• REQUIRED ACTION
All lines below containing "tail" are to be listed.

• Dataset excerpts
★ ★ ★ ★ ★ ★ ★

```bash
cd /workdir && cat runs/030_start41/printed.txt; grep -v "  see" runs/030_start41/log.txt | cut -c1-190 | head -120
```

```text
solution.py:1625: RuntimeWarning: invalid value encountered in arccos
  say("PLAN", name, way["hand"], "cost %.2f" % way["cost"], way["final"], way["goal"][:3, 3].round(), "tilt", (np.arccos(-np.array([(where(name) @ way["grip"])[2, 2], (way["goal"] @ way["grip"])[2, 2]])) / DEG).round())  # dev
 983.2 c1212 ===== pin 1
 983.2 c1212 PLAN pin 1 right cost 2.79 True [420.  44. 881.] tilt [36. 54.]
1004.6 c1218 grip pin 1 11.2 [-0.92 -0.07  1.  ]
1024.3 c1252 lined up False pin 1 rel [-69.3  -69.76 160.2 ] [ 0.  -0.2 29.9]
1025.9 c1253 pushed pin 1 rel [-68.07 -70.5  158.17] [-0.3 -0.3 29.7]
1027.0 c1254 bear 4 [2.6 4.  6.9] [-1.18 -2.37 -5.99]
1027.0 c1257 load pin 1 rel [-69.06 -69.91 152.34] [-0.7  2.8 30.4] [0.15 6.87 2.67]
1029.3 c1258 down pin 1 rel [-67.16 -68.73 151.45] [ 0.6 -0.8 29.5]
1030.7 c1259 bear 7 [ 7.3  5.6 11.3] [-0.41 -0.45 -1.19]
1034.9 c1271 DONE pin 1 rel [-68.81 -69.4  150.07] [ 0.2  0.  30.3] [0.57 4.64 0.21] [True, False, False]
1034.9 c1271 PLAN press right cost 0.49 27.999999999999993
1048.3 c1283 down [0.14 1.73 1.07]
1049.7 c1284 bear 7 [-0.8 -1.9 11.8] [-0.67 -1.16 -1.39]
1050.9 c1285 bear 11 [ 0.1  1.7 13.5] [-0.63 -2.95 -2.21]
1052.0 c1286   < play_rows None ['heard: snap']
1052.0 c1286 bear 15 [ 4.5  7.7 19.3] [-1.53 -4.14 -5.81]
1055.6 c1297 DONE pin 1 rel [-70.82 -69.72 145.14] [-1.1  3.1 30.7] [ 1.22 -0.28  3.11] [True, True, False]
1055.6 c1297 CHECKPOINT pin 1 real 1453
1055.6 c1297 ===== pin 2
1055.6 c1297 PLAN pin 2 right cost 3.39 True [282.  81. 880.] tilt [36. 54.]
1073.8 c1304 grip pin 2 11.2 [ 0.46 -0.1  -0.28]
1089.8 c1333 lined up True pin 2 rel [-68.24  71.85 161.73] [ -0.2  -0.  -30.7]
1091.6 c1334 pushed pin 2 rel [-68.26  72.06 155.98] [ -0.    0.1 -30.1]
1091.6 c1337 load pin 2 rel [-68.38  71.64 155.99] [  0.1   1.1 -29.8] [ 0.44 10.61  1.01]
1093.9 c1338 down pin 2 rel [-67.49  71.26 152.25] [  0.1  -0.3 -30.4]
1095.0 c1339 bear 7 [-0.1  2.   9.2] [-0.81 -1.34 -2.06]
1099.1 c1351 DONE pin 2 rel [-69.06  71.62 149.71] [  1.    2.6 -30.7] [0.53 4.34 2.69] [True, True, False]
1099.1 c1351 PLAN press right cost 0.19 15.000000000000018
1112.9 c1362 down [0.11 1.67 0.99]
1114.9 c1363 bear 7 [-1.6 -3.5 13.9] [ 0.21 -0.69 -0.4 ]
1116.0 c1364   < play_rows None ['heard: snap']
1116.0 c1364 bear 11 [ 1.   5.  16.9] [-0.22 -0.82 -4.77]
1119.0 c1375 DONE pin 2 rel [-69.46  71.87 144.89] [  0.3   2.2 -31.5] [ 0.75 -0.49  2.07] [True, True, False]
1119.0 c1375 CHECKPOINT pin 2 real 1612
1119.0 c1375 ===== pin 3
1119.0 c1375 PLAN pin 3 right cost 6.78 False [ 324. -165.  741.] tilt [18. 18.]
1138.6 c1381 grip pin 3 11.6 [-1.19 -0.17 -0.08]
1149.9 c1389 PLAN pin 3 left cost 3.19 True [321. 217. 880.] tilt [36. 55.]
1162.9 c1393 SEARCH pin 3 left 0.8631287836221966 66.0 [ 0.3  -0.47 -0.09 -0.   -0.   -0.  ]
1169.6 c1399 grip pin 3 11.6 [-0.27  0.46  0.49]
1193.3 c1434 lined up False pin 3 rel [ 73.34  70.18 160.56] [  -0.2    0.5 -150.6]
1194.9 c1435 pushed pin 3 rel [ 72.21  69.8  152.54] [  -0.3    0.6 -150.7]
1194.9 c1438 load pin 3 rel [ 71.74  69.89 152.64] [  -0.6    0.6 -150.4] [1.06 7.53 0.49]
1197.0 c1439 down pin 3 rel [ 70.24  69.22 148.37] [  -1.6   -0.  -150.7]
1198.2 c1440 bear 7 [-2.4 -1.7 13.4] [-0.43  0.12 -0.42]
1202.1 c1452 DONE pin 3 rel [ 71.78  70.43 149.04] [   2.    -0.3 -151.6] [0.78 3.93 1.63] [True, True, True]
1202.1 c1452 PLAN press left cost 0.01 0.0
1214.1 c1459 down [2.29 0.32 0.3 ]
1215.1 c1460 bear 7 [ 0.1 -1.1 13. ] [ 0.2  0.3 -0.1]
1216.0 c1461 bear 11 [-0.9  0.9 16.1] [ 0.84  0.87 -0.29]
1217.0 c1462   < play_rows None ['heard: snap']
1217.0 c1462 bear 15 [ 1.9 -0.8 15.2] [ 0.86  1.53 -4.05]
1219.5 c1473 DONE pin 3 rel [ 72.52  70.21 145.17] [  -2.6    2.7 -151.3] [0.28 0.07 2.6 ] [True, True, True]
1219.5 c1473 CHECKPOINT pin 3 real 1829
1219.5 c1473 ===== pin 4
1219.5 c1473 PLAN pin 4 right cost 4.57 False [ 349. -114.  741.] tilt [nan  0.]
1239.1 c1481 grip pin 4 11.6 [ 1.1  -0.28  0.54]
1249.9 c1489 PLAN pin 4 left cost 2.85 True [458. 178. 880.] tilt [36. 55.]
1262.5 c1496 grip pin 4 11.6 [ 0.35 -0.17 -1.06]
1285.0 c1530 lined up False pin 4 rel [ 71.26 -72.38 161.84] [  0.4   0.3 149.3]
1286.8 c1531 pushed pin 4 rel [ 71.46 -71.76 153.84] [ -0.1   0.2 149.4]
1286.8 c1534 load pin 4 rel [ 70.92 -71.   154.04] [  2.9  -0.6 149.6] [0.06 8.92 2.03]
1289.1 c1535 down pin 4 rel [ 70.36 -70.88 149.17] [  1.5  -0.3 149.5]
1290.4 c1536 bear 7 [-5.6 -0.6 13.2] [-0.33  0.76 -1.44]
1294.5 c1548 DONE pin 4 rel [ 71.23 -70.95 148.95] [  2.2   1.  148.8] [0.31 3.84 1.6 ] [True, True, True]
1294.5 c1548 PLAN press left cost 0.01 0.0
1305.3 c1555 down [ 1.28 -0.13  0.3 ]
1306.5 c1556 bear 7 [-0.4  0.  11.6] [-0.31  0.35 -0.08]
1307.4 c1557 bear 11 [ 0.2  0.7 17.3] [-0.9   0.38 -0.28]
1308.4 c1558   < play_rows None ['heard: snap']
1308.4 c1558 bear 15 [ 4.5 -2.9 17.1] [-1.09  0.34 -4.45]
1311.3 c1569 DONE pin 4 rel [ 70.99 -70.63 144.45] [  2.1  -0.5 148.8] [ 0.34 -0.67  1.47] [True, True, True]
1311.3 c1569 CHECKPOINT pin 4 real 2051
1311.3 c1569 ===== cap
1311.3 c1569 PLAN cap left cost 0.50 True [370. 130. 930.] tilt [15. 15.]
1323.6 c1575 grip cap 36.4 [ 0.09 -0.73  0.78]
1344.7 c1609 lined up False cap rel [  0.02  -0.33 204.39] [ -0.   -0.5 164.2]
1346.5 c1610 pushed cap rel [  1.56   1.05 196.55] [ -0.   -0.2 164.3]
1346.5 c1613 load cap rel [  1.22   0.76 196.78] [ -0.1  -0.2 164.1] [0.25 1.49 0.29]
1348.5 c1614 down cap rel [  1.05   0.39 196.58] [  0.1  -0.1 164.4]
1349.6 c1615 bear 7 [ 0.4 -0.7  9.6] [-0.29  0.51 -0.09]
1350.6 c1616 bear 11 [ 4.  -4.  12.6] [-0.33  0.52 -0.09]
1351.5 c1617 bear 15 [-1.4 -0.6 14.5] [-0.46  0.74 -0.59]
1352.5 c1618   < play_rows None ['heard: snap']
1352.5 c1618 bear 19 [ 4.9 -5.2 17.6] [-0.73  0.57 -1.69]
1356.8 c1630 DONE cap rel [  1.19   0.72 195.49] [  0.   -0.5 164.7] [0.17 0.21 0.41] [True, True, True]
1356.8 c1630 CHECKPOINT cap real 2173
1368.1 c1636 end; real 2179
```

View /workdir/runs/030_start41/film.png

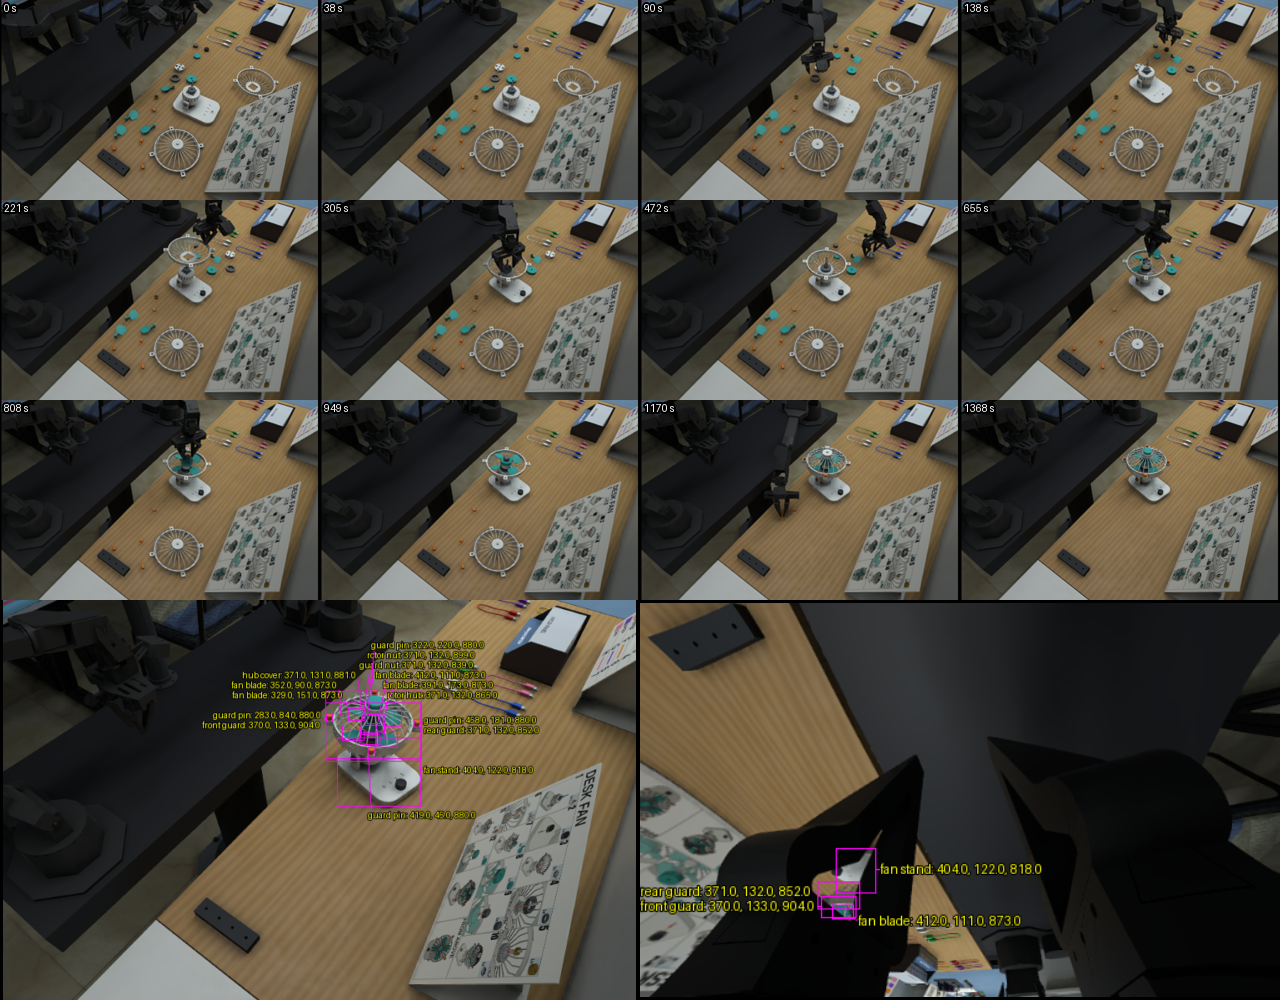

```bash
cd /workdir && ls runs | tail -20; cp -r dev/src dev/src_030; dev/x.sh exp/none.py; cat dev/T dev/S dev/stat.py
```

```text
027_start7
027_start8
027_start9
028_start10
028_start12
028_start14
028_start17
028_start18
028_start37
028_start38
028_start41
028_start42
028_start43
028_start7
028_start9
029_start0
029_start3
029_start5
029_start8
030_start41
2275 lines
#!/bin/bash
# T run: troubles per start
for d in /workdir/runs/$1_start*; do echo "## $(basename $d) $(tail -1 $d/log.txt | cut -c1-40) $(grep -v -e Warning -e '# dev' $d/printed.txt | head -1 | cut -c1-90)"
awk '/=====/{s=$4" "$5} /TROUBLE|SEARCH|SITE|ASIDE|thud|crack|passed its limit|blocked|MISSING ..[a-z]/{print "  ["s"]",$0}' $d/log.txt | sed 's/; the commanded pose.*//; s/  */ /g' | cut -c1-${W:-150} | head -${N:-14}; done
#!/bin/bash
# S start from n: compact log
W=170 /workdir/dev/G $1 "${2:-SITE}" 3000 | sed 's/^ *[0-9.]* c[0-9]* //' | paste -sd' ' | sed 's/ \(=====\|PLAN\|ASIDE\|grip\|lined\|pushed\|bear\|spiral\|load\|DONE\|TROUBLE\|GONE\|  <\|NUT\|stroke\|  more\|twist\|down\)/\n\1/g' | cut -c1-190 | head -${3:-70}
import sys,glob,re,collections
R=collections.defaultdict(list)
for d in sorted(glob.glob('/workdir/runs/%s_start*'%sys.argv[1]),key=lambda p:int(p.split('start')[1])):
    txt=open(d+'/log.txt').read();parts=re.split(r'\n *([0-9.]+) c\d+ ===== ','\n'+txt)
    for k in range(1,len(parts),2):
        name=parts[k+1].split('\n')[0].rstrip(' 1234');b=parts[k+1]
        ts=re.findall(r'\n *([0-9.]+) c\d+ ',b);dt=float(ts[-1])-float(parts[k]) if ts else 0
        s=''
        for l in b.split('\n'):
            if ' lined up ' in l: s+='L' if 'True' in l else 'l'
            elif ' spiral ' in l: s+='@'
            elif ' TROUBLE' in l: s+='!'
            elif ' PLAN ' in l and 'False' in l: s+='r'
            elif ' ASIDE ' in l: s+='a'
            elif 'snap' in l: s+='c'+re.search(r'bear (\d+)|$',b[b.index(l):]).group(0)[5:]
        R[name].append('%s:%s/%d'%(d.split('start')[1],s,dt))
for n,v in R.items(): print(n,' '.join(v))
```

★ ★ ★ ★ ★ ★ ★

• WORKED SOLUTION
cd /workdir && ls runs | tail -20; cp -r dev/src dev/src_030; dev/x.sh exp/none.py; cat dev/T dev/S dev/stat.py
for d in /workdir/runs/$1_start*; do echo "## $(basename $d) $(tail -1 $d/log.txt | cut -c1-40) $(grep -v -e Warning -e '# dev' $d/printed.txt | head -1 | cut -c1-90)"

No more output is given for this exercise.